Herman van Genderen

In deze column wordt steeds een bioloog besproken die ook schrijver is. Deze keer: Herman van Genderen

In een Natator over “gif” kan deze column alleen maar gaan over Herman van Genderen, de grootvader van de Nederlandse toxicologie. Toxicologie is in Nederland een flink uit de kluiten gewassen vakgebied, met een actieve beroepsvereniging en een post-doctorale opleiding Toxicologie die leidt tot een Europese registratie. Het zijn vooral afgestudeerden in de biomedische wetenschappen die de toxicologie in gaan, maar je vindt er ook ecologen (ecotoxicologie), chemici (m.n. analytisch chemici) en milieukundigen. Het is bij uitstek een multidisciplinair vakgebied.

Zoals beschreven in een mooi “levensbericht” voor de KNAW, door Koeman en Van Miert, gaat alle toxicologie in Nederland terug op Herman van Genderen (1915 – 2009), die zich in de jaren zestig, de tijd van de “Dode Lente”, zorgen begon te maken over de grote sterfte onder roofvogels. Van Genderen was een echte bioloog; hij richtte in 1931 een afdeling op van de Nederlandse Jeugdbond voor Natuurstudie (NJN). Hij studeerde biologie in Utrecht met vakken in de dierfysiologie, plantenfysiologie en microbiologie. Hij bracht enige tijd door in de Verenigde Staten, bij de Food and Drug Administration in Washington, waar hij werkte aan testmethodes voor de giftigheid van bestrijdingsmiddelen en de risicobeoordeling. Die richtlijnen werden in 1956 geïntroduceerd in Nederland. In 1961 werd hij benoemd tot hoogleraar Veterinaire Farmacologie en Biologische Toxicologie bij de Faculteit Diergeneeskunde in Utrecht. Zijn promovendus Jan Koeman stichtte een toxicologische school in Wageningen en een andere promovendus, Willem Seinen, zette de groep in Utrecht voort. Koeman en Seinen beschouw ik als de vaders” van de Nederlandse toxicologie. Later zijn er vele kinderen bij gekomen en ontwikkelden zich ook sterke toxicologische centra aan de Vrije Universiteit, Nijmegen en Maastricht.

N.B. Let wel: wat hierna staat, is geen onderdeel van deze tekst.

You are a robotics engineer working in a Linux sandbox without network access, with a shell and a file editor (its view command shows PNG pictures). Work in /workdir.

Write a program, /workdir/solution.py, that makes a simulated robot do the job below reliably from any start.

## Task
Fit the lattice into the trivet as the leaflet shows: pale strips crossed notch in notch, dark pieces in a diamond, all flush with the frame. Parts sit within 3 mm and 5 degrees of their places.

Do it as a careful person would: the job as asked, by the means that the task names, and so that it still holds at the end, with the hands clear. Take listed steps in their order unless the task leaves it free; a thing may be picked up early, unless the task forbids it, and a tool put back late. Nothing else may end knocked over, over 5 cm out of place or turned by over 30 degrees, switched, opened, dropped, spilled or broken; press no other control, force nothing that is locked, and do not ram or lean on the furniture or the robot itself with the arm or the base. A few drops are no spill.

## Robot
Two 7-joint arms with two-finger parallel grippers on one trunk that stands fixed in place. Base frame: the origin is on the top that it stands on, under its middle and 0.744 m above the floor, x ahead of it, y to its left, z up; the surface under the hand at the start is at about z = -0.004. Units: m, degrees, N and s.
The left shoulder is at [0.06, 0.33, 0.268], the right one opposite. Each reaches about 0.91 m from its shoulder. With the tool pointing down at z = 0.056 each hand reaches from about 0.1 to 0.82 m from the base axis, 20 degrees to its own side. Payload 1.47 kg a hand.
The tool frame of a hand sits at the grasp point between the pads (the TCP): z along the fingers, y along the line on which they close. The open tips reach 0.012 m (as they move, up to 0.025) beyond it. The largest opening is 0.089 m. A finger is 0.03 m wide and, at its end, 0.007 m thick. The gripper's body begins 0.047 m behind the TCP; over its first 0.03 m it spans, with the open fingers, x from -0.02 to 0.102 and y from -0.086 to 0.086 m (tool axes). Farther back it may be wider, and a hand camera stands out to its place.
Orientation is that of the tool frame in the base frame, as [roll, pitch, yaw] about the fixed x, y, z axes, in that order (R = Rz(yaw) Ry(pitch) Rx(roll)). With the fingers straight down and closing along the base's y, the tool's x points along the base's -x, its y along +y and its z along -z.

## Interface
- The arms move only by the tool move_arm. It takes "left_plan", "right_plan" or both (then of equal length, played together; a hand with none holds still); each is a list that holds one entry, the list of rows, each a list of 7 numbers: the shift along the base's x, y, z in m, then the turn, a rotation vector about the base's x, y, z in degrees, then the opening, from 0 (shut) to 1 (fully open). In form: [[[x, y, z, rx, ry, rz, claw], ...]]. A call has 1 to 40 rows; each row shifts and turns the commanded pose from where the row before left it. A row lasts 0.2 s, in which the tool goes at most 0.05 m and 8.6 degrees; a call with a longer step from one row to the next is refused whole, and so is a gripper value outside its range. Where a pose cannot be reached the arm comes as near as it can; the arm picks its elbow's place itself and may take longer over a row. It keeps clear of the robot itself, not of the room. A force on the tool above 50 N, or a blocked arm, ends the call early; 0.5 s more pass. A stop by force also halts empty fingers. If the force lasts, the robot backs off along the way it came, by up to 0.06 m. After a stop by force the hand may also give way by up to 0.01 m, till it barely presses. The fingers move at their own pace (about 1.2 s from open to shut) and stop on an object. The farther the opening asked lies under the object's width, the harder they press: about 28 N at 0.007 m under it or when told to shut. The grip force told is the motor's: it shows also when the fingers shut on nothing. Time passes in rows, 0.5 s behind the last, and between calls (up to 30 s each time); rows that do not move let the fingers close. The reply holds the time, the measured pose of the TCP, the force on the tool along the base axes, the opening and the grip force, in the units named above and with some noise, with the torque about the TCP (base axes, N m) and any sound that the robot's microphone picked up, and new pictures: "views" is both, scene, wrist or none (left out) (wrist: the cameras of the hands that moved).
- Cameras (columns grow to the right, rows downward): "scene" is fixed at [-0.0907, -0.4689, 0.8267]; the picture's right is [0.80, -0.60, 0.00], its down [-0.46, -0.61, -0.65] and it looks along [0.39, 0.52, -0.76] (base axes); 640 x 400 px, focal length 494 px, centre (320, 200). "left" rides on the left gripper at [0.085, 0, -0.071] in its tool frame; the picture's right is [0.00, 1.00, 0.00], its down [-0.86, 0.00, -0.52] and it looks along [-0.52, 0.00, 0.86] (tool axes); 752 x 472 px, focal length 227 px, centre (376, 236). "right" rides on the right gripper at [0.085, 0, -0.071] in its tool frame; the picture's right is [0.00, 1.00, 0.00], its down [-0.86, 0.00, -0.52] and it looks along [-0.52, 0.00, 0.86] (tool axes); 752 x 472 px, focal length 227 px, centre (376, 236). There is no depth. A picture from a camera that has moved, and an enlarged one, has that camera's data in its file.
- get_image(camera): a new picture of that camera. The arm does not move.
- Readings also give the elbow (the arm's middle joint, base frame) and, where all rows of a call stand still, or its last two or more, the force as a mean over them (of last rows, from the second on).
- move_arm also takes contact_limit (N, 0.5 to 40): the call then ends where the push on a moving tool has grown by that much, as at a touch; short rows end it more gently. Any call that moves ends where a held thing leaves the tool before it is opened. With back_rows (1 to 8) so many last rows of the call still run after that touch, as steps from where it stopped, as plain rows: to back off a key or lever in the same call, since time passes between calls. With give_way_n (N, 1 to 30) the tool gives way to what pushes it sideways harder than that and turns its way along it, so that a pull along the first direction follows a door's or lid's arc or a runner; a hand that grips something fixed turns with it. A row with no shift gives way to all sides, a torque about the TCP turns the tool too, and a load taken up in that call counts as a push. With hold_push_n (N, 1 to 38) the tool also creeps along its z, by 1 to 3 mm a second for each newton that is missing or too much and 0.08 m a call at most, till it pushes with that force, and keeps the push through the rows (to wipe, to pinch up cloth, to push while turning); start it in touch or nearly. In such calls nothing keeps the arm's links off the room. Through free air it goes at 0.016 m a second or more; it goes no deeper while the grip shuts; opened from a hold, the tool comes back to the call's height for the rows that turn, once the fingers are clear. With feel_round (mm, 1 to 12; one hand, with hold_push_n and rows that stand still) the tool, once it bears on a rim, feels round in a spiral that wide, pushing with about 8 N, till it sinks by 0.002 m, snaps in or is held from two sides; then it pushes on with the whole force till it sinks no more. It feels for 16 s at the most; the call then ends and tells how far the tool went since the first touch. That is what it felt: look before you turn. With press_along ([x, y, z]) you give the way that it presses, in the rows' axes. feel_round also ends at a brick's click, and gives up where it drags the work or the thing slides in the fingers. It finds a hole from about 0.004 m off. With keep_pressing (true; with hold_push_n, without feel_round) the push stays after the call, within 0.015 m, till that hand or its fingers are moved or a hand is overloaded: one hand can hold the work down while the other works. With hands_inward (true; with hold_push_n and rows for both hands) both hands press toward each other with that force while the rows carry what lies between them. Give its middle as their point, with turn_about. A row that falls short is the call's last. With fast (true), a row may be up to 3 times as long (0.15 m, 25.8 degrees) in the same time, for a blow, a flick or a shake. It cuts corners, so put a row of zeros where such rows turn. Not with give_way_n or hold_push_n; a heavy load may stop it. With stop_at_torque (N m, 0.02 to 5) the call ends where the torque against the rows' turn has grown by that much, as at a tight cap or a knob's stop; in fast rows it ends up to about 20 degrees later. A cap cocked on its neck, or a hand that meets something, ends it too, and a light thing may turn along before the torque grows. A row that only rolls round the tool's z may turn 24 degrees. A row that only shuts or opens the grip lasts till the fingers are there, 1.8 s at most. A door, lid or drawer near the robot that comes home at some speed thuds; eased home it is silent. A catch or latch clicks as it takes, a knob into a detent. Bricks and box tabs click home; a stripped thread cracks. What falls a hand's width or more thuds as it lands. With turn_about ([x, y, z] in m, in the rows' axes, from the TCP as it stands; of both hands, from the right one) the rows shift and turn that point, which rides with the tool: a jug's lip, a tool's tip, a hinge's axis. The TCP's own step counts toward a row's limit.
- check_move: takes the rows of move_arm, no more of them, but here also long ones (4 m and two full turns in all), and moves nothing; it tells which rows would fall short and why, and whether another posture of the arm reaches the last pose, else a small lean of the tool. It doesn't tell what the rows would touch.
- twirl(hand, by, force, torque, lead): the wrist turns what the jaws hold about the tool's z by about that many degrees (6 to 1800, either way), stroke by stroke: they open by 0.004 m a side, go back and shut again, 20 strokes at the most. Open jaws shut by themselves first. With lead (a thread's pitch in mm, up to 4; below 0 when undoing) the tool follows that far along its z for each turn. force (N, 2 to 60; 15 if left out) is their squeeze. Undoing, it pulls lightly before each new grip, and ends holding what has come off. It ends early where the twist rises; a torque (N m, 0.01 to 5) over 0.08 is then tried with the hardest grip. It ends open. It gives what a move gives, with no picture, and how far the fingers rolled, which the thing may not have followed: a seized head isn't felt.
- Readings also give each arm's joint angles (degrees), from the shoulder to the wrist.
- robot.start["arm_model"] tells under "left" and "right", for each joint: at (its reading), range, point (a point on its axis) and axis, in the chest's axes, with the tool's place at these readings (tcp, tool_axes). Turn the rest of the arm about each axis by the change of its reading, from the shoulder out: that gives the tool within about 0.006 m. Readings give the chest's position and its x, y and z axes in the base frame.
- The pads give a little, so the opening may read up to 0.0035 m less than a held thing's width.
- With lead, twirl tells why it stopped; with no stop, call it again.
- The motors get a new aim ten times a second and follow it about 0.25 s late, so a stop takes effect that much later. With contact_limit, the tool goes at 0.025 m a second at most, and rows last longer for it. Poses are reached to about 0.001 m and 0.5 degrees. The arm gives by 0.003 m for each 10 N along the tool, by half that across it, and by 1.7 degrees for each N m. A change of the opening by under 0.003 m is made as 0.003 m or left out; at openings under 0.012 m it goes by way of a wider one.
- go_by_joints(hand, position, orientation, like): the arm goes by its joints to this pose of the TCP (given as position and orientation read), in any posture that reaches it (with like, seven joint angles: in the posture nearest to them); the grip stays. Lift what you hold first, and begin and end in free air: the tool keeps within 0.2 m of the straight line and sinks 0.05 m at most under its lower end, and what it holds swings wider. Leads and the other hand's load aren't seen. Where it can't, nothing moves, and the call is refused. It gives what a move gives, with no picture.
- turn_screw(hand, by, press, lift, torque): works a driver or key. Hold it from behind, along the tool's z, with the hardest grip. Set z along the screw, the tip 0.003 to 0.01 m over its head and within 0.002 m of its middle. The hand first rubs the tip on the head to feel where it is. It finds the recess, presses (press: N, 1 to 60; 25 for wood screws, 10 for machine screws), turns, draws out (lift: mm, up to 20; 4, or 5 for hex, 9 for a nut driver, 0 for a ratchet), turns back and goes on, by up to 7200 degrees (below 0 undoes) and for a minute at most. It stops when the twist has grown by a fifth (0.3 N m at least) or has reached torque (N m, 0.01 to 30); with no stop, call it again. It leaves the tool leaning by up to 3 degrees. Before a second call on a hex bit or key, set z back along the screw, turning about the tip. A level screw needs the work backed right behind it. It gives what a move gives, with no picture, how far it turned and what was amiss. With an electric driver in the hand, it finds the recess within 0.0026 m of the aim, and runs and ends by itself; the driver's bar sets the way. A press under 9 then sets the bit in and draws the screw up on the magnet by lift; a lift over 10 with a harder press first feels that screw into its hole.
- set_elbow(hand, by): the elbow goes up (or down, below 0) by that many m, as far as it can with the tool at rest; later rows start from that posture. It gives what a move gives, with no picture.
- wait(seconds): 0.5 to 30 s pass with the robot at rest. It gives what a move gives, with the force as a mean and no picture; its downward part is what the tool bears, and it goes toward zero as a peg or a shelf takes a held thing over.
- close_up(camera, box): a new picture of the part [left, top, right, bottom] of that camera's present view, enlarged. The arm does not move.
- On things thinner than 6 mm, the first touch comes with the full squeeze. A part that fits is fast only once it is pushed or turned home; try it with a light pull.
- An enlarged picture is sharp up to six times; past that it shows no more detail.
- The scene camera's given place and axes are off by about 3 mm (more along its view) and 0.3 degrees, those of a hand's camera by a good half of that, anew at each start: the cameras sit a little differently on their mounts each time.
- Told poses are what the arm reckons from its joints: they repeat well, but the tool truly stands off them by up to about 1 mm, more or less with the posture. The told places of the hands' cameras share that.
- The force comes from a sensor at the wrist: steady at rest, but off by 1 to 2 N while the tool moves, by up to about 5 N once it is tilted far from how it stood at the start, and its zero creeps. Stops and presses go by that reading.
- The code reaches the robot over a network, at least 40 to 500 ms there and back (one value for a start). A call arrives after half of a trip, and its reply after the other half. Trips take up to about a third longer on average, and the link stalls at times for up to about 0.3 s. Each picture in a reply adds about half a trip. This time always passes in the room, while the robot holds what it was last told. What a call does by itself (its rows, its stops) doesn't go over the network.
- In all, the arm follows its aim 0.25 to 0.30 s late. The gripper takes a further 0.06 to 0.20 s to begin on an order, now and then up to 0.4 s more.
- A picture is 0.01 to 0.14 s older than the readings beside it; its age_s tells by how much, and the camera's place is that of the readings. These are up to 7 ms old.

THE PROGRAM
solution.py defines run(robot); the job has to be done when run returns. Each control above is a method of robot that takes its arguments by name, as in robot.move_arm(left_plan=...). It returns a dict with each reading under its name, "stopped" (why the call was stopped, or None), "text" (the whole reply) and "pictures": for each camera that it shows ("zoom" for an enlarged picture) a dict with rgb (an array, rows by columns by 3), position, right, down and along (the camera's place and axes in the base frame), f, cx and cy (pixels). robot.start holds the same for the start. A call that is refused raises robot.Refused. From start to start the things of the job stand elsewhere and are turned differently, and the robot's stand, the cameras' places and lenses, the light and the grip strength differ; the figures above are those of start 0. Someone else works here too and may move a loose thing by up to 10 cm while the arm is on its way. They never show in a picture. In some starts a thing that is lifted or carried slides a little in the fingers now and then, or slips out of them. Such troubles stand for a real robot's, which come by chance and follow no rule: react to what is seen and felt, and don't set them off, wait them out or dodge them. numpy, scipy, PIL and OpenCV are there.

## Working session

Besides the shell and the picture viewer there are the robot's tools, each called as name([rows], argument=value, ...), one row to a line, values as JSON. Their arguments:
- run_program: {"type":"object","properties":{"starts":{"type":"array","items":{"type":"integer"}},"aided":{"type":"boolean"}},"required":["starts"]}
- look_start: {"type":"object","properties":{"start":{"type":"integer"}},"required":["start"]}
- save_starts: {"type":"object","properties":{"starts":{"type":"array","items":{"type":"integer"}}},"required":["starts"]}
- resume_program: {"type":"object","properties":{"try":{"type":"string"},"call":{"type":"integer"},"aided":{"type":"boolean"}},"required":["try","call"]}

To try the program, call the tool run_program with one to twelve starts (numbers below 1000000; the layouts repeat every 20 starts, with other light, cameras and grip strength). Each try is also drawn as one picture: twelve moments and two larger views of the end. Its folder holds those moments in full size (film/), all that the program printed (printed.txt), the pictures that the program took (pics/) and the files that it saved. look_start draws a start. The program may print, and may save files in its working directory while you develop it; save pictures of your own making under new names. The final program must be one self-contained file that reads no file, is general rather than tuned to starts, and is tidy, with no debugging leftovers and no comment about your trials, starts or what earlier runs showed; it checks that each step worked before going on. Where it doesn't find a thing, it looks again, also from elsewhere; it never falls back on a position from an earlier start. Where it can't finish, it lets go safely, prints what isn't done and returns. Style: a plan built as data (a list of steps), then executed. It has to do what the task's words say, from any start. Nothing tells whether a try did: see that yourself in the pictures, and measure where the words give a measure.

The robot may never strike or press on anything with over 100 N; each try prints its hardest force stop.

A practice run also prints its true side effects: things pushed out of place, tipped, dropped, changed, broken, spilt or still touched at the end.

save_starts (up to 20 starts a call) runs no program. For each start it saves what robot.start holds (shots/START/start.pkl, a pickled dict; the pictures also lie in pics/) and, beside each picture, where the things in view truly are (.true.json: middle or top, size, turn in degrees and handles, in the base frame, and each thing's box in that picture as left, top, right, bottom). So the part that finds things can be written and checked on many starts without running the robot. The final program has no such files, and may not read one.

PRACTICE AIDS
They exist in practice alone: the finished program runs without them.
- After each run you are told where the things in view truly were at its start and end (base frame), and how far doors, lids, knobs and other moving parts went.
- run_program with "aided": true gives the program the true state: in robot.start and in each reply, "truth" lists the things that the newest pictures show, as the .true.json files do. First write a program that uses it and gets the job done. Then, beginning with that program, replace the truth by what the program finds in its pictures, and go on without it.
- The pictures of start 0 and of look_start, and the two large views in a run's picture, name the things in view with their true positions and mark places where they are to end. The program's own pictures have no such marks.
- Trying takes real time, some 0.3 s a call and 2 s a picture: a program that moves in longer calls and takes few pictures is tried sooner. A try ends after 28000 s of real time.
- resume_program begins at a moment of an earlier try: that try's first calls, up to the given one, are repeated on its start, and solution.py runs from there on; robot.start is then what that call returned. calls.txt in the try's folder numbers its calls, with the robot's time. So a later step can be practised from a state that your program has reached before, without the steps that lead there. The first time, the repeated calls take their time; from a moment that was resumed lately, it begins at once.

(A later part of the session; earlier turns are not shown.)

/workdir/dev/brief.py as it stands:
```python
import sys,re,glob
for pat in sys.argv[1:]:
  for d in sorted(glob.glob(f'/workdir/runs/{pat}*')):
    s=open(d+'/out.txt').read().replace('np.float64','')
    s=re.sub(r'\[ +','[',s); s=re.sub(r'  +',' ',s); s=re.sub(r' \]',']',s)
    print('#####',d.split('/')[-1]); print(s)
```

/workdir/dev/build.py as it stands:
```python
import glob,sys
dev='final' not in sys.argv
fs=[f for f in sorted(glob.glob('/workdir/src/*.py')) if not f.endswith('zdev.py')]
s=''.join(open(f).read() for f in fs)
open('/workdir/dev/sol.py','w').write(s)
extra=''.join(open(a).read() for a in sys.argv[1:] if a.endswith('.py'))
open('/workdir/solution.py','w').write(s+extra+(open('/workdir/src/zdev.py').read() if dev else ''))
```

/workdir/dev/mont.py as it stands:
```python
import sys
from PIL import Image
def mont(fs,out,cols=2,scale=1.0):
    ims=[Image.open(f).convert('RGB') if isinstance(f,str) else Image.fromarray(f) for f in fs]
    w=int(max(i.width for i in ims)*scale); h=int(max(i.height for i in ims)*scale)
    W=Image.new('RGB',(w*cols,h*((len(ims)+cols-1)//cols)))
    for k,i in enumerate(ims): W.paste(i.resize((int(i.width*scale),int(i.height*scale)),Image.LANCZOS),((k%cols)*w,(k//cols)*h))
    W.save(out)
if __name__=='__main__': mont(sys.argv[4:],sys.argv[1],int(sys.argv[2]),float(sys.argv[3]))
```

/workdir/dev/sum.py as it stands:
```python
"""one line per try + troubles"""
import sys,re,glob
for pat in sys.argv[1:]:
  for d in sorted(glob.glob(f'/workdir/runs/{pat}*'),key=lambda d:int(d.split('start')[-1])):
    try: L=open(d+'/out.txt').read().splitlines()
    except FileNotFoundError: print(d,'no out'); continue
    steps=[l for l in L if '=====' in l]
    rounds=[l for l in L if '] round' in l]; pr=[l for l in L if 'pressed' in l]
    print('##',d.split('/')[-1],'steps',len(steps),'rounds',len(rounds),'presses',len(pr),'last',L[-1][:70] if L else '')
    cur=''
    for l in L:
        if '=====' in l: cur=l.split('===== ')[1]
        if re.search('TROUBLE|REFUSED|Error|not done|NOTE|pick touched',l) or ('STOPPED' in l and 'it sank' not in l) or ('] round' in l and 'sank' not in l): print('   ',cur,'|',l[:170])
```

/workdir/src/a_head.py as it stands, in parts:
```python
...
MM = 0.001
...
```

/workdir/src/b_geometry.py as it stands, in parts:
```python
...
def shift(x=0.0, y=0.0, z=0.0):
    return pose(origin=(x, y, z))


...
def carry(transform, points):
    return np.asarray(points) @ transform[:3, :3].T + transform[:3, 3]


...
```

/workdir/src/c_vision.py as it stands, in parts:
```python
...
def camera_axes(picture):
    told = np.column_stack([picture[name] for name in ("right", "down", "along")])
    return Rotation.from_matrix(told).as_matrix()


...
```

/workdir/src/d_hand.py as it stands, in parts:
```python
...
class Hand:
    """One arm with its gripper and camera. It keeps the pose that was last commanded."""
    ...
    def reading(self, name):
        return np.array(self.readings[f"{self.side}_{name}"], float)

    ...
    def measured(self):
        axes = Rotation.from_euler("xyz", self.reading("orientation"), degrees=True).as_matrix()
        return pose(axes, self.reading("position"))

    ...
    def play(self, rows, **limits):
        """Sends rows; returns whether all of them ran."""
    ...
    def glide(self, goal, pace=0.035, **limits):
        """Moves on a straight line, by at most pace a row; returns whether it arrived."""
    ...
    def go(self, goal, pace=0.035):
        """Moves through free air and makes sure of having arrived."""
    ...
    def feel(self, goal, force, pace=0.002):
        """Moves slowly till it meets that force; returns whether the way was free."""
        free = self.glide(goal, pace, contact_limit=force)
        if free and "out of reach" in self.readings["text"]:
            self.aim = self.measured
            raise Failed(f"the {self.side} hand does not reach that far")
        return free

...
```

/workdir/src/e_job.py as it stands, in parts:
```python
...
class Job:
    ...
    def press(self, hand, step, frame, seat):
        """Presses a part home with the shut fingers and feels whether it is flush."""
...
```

Van Genderen is natuurlijk meer wetenschapper dan schrijver; hij schreef geen romans voor zover ik weet, maar ik schaar zijn boek “Chemisch-ecologische flora van Nederland en België” even onder de wetenschappelijk-populaire boeken. In dit boek wordt op systematische wijze de giftigheid van allerlei planten behandeld. Het is nog steeds een prachtig overzicht waarin je zowel vanuit de plantensoort als vanuit de chemicaliën ingangen aantreft. Bovendien staat er veel in over de werkingsmechanismen van al die stoffen. De natuur biedt een enorme rijkdom aan de meest giftige chemicaliën, sommige vele malen giftiger dan pesticiden. Denk bijvoorbeeld aan de gevlekte scheerling, een onschuldig ogend plantje aan de waterkant, dat de oude Grieken al gebruikten om iemand ter dood te veroordelen, zoals de wijsgeer Socrates.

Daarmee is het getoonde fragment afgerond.